What Japan is telling us is that the bond market does not have infinite patience. Not even for rich countries. Not even for central banks that used to be invincible.
Implications for U.S. Regional Banks
I’ve said it before: regional banks are the canaries in the coal mine.
They hold long-dated Treasuries and mortgage-backed securities. When yields rise, the market value of those assets falls. That’s not a theoretical loss. That’s the kind of thing that blew up Silicon Valley Bank.
Japan’s bond blowout is now feeding into that cycle. As Japanese yields rise, so do U.S. yields. The 10-year Treasury is hovering around 4.9%. The 30-year is above 5%.
That’s punishing for banks who are still sitting on unrealized losses. Those losses widen. Liquidity tightens. And regulators get nervous.
We’re already seeing whispers of more bank consolidation. More stress in commercial real estate. More pressure on deposit flight as savers chase better yields.
This isn’t just a monetary story. It’s a credit story. And Japan’s experience is turning up the heat.
The Trap Japan—and Maybe the U.S.—Is In
The trap is simple:
You borrow like rates will stay at zero forever.
Then inflation picks up.
Then rates rise.
Then your interest expense balloons.
Then your central bank has to either let yields run wild or start monetizing again.
Either way, confidence breaks.
Japan is living that cycle in real time. The BOJ tried to step back. Markets panicked. Now they’re stuck.
They can’t afford to keep buying bonds at scale (it weakens the yen and fuels inflation). But they also can’t afford to stop (the bond market is cracking).
The U.S. is getting close to that same decision point.
If the Fed cuts too aggressively, they risk fueling inflation and spooking Treasury markets. If they don’t cut, they risk hurting regional banks and tanking growth.
There are no easy answers. Just hard math and harder tradeoffs.
What Comes Next
I don’t know if Japan’s bond market collapse will be the trigger for a broader global crisis.
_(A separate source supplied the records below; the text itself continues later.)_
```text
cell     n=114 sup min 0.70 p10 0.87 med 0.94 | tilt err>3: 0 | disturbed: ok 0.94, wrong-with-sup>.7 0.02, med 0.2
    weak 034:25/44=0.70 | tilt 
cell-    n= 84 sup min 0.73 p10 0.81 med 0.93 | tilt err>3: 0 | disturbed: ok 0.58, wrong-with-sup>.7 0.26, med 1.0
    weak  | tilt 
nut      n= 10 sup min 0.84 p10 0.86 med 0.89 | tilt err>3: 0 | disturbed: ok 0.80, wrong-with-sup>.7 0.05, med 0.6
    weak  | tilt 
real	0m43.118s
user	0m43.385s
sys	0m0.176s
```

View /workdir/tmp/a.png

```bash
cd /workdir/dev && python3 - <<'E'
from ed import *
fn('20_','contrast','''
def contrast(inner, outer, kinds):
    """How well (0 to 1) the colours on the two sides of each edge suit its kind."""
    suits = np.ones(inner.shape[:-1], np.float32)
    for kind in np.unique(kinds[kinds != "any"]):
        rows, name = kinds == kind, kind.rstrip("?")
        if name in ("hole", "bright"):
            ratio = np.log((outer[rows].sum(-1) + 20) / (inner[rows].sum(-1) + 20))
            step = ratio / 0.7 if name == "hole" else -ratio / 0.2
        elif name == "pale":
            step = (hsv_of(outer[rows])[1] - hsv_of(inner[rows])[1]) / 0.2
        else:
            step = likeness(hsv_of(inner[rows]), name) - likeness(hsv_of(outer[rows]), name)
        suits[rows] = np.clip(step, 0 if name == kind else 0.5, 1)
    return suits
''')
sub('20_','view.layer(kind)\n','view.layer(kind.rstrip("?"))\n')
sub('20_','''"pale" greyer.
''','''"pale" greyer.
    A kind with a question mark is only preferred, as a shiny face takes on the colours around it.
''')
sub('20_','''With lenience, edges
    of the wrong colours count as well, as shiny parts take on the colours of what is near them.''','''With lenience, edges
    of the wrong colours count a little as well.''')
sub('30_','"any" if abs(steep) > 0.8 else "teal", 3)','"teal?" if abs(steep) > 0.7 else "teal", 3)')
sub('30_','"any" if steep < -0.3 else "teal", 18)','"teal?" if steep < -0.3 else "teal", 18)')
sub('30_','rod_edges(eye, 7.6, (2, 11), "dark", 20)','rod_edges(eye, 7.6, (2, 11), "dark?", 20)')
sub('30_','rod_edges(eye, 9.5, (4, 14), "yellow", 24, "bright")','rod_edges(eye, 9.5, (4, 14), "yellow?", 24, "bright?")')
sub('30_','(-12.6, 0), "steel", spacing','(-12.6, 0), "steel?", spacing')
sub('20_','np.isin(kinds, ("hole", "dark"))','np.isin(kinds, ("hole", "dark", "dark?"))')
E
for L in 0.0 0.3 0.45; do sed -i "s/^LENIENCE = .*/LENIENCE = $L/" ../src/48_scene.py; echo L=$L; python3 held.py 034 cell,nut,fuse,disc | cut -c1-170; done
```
But I do know this: it changes the game.
It shows us that markets are waking up. That central banks can’t always protect us. That deficits matter when they intersect with inflation and a loss of confidence.
It also shows us how interconnected everything has become. A failed auction in Tokyo can spike yields in New York. A political misstep in Japan can rattle portfolios in California.
The Debt Wall is no longer an abstract idea. It’s becoming a lived reality.
And if we’re paying attention, Japan is giving us the warning shot.
The question is whether we’ll heed it—or repeat it.
Final Thought
The cracks we're seeing in Japan’s bond market aren't just local issues—they're global warning signs. We still have a window of opportunity to change course, to face fiscal realities head-on, and to rebuild trust before our own bond markets deliver a similar wake-up call.
Japan is now demonstrating vividly that debts can't rise indefinitely without consequence, and that confidence, once lost, is extraordinarily difficult to regain. We must heed this lesson, because if we don’t, Japan's current struggle may become our own.